How Listening to Women’s Voices Will Help Achieve Universal Health Coverage
By Amanda Livingstone, Advocacy and Programs Associate, White Ribbon Alliance
At least half of the world’s population doesn’t have access to fundamental health services, and many are driven into poverty by out of pocket health expenses. Achieving universal health coverage — and Sustainable Development Goal 3, to ensure healthy lives and ensure well-being for all — will require a coordinated effort across sectors, including financing for health, ensuring adequate numbers of trained health workers and the provision of medicines and supplies, to name a few. But at the heart of all health efforts are the people themselves, which is why we must start with understanding their needs.
A global campaign launched on International Maternal Health and Rights Day, What Women Want: Demands for quality reproductive and maternal health for women and girls, offers valuable insights for everyone working to achieve universal health coverage.
Despite significant progress, the current state of reproductive, maternal and sexual health for women and girls is far from optimal: Approximately 300,000 women die during pregnancy and childbirth every year. Millions still lack access to quality reproductive and sexual healthcare, 200 million of which lack adequate coverage for family planning. And for girls age 15 to 19 years old, complications during pregnancy and childbirth are the leading cause of death.
Transforming this picture begins with women and girls.
When women and girls are involved in identifying the barriers and solutions to healthcare, progress accelerates. Increasing access to health facilities means little if an adolescent girl is disrespected and abused while receiving health services. Decreasing out of pocket spending means less to a pregnant woman if she must wash her own sheets after giving birth. Understanding high-quality services to mean that people are correctly diagnosed and receive necessary and agreed-upon interventions does not go far enough if a woman must walk miles or wait in hours-long lines to seek care because there are not enough trained doctors, nurses and midwives in her community. Quality has a huge impact on whether a woman or girl will seek care, and we must understand quality from women’s and girls’ perspectives to provide it.

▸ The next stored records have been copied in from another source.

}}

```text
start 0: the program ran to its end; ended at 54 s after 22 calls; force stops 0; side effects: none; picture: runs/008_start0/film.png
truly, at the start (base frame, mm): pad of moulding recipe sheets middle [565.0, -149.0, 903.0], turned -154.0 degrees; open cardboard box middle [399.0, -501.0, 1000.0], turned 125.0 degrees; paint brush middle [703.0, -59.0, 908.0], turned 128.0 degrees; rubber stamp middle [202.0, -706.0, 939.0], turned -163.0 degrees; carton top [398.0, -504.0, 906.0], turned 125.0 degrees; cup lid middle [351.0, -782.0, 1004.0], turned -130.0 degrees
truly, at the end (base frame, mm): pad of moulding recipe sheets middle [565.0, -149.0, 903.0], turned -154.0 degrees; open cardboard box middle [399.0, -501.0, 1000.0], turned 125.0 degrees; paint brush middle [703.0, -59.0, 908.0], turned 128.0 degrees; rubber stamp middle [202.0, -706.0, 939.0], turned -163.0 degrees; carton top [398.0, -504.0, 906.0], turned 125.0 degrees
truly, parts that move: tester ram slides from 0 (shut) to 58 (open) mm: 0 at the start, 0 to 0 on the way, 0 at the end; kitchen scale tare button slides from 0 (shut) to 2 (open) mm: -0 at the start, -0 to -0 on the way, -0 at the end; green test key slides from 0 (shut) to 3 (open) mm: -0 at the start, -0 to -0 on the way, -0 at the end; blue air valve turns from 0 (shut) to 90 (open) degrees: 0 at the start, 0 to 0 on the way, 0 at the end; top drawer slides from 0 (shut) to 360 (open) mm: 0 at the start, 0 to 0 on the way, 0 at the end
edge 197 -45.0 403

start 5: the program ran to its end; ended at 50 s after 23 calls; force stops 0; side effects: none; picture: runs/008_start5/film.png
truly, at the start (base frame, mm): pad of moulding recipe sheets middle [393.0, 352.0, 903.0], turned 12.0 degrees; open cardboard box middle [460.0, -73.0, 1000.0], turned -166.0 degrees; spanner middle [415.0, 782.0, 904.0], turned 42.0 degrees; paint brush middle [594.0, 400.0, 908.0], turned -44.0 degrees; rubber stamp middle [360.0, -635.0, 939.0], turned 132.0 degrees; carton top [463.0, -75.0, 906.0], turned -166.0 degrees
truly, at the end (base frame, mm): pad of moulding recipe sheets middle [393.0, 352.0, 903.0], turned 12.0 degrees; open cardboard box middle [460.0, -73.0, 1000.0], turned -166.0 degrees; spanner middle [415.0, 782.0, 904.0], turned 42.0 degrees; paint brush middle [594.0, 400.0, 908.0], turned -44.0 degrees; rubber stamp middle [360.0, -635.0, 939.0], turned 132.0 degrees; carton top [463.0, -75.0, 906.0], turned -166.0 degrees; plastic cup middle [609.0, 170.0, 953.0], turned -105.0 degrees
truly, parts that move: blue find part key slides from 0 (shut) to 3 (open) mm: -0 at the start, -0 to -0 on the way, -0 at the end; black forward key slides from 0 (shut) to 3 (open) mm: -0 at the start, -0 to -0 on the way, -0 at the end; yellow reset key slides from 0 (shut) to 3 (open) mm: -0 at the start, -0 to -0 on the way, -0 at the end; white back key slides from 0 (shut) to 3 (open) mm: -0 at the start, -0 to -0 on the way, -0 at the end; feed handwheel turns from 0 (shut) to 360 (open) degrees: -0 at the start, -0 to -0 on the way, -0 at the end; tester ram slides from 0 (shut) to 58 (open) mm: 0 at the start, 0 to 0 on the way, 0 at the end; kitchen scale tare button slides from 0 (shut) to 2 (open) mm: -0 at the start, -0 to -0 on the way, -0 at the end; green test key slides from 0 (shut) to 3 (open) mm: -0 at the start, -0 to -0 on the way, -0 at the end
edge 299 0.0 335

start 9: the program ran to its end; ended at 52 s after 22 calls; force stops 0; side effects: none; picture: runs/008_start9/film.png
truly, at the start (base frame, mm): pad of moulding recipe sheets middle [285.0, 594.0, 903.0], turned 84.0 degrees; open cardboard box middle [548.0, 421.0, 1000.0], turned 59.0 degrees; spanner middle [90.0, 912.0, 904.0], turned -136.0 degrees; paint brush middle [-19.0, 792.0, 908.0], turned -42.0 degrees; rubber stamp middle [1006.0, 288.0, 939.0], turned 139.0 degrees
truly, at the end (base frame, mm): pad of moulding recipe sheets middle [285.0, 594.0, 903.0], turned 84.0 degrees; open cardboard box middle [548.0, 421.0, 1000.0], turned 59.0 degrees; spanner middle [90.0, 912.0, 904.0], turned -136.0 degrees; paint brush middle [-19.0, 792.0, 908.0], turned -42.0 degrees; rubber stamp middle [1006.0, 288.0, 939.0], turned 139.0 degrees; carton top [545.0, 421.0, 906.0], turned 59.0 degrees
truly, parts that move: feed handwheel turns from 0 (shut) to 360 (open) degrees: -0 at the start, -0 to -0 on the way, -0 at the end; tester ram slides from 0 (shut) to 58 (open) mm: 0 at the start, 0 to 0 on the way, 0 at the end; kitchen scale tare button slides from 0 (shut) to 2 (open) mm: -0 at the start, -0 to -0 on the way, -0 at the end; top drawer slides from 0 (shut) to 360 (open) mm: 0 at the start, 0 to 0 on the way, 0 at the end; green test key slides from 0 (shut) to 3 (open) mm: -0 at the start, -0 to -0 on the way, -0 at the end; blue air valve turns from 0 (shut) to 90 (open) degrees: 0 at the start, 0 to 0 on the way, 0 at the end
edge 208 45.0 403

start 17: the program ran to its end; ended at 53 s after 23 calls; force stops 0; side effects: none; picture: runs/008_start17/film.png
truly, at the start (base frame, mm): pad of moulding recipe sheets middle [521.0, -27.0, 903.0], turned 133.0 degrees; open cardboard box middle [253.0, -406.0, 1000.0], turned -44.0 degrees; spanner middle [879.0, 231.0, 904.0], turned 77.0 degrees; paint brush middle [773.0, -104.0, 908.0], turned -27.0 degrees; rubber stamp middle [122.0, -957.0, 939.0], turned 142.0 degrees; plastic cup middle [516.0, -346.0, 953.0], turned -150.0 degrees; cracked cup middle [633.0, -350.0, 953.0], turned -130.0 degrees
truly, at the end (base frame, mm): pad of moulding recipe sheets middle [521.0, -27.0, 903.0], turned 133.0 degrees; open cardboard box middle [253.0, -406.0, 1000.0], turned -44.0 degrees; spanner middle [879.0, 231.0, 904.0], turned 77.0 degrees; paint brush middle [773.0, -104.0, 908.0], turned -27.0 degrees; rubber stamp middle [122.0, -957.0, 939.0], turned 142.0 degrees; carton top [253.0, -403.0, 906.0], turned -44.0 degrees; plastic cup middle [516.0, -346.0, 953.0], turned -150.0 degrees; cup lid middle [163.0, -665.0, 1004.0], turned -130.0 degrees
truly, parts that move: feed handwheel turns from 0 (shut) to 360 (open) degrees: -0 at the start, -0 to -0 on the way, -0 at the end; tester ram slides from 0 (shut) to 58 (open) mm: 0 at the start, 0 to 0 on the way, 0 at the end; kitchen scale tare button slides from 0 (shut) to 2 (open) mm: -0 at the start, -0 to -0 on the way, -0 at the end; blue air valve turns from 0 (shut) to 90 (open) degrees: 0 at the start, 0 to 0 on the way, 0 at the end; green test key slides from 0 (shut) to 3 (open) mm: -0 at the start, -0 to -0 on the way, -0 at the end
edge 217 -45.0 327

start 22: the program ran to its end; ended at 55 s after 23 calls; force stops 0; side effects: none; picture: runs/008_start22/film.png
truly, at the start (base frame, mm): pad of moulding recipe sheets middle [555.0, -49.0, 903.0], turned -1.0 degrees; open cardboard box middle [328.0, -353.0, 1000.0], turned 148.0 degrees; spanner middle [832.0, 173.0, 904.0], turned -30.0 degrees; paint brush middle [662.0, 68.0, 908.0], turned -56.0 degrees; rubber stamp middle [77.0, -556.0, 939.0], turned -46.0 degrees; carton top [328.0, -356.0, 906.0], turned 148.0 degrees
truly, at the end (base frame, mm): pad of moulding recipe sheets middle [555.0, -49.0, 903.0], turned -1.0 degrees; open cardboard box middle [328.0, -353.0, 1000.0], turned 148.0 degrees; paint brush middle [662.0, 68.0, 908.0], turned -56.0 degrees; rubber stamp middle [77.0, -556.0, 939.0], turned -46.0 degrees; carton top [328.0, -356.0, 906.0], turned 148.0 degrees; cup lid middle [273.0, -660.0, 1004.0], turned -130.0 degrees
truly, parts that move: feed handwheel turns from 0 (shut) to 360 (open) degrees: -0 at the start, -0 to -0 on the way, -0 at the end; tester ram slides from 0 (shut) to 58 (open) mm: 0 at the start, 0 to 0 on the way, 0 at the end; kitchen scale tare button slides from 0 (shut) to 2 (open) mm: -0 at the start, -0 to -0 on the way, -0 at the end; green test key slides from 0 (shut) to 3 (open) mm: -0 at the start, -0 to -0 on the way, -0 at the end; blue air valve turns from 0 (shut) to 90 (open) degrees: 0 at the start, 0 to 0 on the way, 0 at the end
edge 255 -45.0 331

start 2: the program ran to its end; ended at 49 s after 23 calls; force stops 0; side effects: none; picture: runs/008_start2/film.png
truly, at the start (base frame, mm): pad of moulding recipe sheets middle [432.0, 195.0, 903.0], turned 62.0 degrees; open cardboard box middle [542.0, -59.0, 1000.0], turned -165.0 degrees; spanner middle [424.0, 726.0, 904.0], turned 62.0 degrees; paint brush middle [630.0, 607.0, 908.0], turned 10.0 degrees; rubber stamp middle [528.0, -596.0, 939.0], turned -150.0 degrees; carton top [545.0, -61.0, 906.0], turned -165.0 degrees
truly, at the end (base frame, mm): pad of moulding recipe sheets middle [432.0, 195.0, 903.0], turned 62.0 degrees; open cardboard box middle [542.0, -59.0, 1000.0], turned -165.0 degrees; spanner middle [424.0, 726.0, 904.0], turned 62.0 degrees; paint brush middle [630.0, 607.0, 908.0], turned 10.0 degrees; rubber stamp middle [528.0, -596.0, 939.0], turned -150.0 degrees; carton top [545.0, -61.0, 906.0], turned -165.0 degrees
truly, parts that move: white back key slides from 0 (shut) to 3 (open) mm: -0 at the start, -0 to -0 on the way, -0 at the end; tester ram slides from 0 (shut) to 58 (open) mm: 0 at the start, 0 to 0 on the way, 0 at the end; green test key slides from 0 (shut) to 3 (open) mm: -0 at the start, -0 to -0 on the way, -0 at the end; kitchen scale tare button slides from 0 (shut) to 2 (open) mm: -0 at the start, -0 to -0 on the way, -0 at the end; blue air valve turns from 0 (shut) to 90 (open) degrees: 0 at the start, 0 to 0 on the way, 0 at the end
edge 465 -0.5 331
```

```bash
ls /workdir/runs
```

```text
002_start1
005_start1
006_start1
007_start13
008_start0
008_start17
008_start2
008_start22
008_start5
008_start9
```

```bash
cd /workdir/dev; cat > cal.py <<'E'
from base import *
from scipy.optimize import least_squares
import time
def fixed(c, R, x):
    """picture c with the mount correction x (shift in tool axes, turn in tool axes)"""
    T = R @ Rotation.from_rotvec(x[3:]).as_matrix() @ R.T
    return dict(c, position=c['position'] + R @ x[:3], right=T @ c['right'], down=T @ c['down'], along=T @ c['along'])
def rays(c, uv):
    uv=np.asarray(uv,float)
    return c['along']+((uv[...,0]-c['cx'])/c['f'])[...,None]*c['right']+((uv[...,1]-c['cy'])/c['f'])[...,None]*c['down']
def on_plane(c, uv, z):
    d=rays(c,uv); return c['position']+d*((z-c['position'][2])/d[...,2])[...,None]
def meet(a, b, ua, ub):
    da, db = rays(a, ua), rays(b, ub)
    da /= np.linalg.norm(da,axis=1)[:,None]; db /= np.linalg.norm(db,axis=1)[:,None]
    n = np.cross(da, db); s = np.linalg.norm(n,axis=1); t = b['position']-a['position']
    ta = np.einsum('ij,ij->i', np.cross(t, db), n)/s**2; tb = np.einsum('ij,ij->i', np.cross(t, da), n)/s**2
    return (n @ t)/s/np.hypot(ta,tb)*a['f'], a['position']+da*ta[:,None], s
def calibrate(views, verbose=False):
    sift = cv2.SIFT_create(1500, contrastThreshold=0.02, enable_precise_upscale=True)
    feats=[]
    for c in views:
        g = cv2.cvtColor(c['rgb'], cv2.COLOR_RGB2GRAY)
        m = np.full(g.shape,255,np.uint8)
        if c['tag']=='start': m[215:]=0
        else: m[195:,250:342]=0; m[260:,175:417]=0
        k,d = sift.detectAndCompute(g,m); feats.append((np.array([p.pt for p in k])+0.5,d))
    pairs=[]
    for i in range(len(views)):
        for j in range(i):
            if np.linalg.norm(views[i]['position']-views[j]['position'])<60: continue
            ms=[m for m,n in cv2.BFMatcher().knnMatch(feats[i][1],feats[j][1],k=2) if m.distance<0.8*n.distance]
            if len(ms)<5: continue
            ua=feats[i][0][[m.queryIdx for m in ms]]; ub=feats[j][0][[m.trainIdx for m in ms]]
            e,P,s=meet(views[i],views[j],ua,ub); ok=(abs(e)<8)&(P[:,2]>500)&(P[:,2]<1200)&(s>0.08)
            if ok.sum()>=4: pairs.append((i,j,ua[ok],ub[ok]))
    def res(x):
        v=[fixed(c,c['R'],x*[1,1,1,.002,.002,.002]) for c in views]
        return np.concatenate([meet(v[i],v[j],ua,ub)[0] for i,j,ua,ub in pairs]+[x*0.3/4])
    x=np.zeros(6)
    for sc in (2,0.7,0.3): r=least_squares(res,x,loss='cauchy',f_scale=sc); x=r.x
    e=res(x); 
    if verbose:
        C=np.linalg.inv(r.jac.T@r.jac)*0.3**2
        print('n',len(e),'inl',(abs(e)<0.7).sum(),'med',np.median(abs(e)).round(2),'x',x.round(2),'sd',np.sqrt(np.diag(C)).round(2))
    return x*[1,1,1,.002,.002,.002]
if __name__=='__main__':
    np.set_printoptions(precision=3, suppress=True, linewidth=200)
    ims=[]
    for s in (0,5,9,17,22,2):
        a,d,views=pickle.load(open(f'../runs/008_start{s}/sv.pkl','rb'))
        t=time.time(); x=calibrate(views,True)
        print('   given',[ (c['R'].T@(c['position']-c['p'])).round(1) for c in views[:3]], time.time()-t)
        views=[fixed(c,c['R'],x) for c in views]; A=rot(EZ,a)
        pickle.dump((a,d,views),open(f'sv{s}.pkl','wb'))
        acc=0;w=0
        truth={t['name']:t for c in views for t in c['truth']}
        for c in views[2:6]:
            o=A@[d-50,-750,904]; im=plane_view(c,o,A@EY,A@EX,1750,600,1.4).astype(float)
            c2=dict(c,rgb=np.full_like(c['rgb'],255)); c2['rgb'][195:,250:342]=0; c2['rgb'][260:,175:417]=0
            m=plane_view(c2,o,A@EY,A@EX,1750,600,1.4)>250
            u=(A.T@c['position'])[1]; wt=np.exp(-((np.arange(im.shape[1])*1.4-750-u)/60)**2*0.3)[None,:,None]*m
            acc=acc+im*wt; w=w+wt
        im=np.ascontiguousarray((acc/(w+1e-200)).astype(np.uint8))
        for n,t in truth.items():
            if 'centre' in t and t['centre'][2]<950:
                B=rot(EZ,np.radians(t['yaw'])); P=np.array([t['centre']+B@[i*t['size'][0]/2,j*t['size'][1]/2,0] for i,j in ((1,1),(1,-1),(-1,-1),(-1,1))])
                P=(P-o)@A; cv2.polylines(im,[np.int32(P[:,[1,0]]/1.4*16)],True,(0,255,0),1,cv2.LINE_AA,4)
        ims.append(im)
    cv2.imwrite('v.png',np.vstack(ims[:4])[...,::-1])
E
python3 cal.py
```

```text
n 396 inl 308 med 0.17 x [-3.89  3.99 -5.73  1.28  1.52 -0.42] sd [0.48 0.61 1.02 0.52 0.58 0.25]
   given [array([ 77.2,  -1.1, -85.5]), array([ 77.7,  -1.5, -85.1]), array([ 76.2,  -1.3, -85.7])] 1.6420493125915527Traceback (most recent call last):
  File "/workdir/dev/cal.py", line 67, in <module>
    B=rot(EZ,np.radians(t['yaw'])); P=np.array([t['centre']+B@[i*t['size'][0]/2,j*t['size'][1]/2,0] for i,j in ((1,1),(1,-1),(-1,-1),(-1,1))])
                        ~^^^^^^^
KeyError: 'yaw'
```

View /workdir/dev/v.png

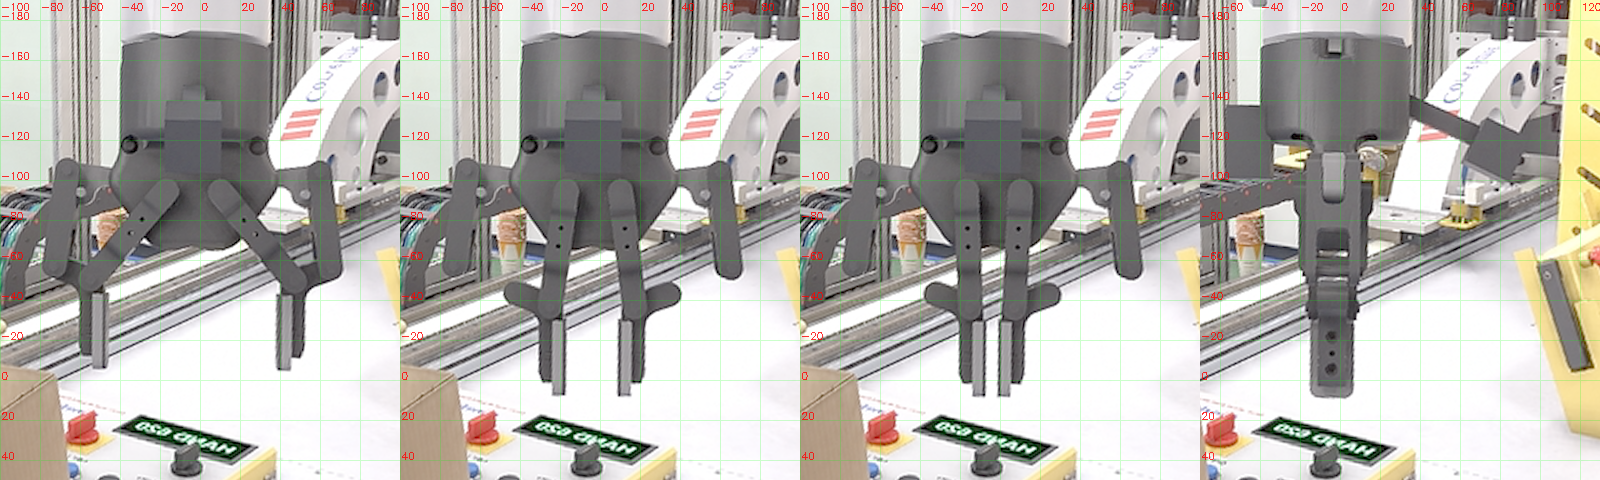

Putting women and girls at the center of their own care will drive demand for quality service coverage, and works toward decreasing inequalities in maternal health services in low- and lower-middle-income countries.
To get a better understanding of what quality means to women and girls around the world, White Ribbon Alliance (WRA) is proud to coordinate the What Women Want campaign, and join more than 180 organizations under one unified effort to put women’s and girls’ voices front and center in identifying their priorities for quality reproductive and maternal health and rights.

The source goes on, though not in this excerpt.